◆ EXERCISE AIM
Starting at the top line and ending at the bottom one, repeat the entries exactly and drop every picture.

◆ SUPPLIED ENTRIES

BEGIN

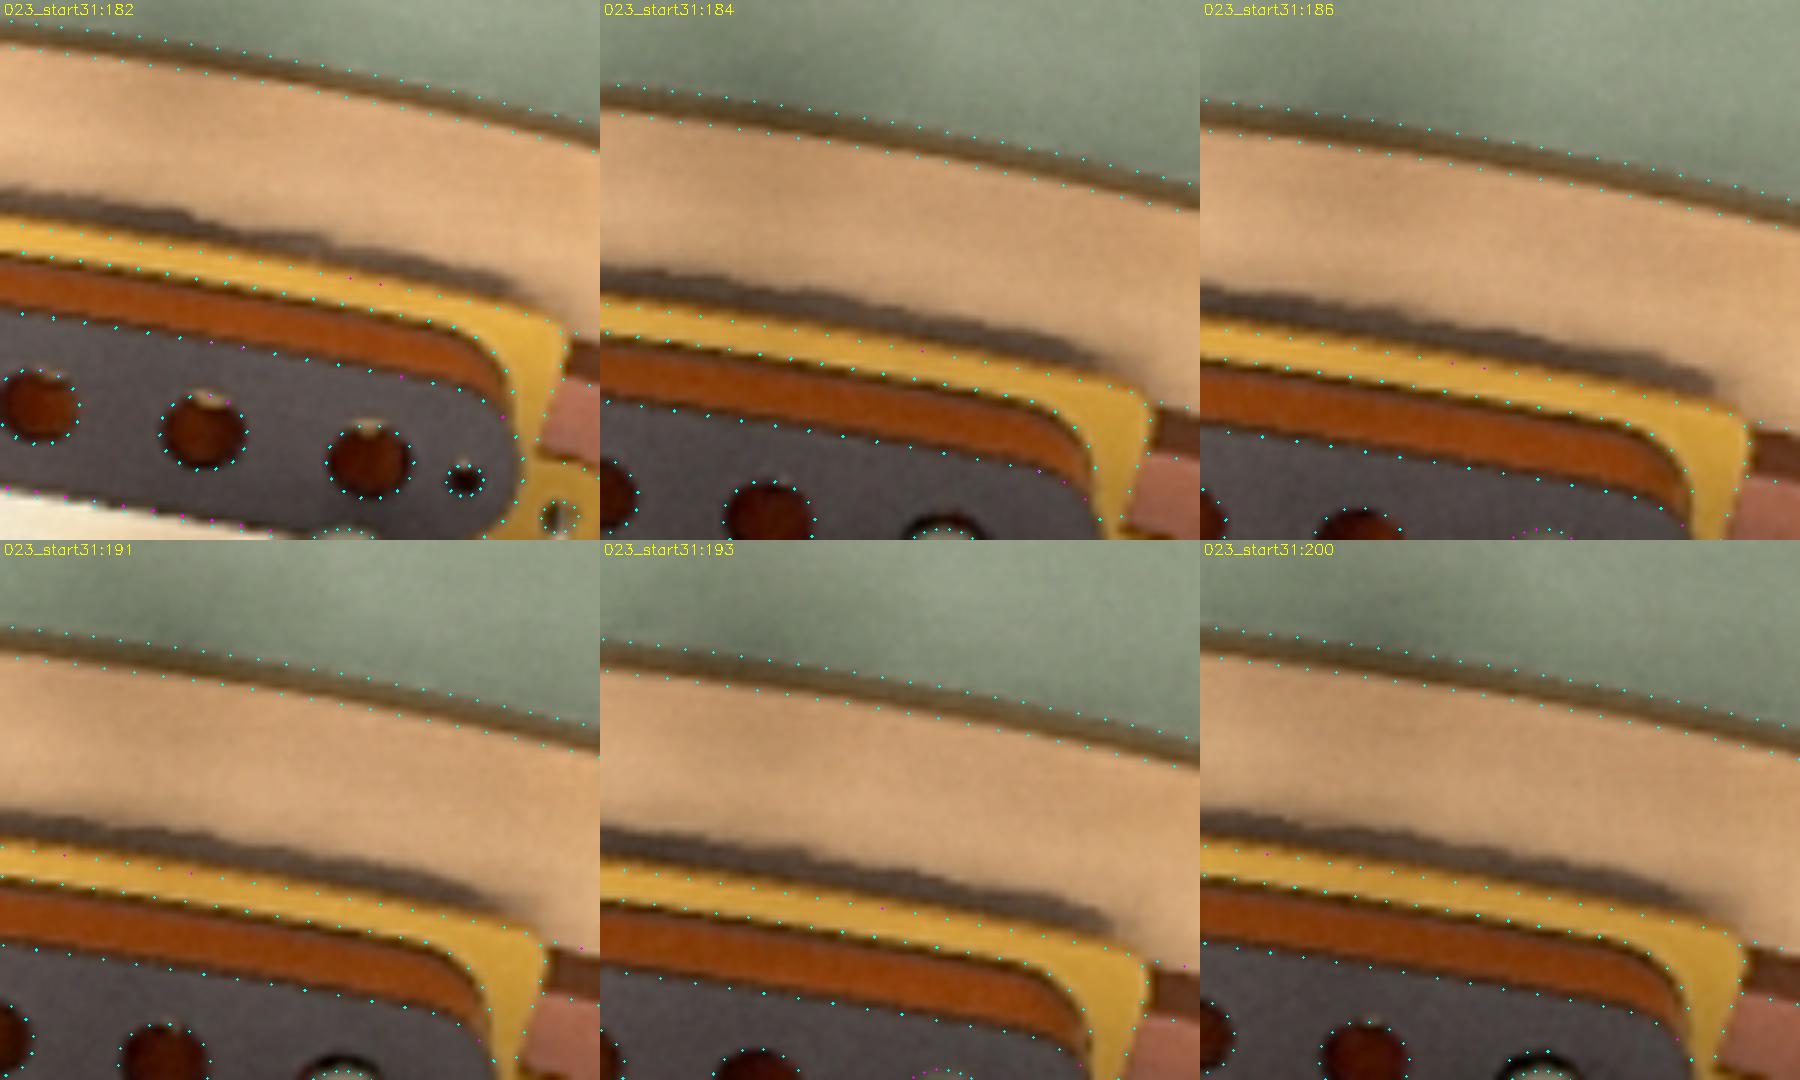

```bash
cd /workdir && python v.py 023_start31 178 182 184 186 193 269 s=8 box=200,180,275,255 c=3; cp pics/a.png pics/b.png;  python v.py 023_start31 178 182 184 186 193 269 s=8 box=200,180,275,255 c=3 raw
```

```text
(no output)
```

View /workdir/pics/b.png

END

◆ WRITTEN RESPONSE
```bash
cd /workdir && python v.py 023_start31 178 182 184 186 193 269 s=8 box=200,180,275,255 c=3; cp pics/a.png pics/b.png;  python v.py 023_start31 178 182 184 186 193 269 s=8 box=200,180,275,255 c=3 raw
```

```text
(no output)
```

View /workdir/pics/b.png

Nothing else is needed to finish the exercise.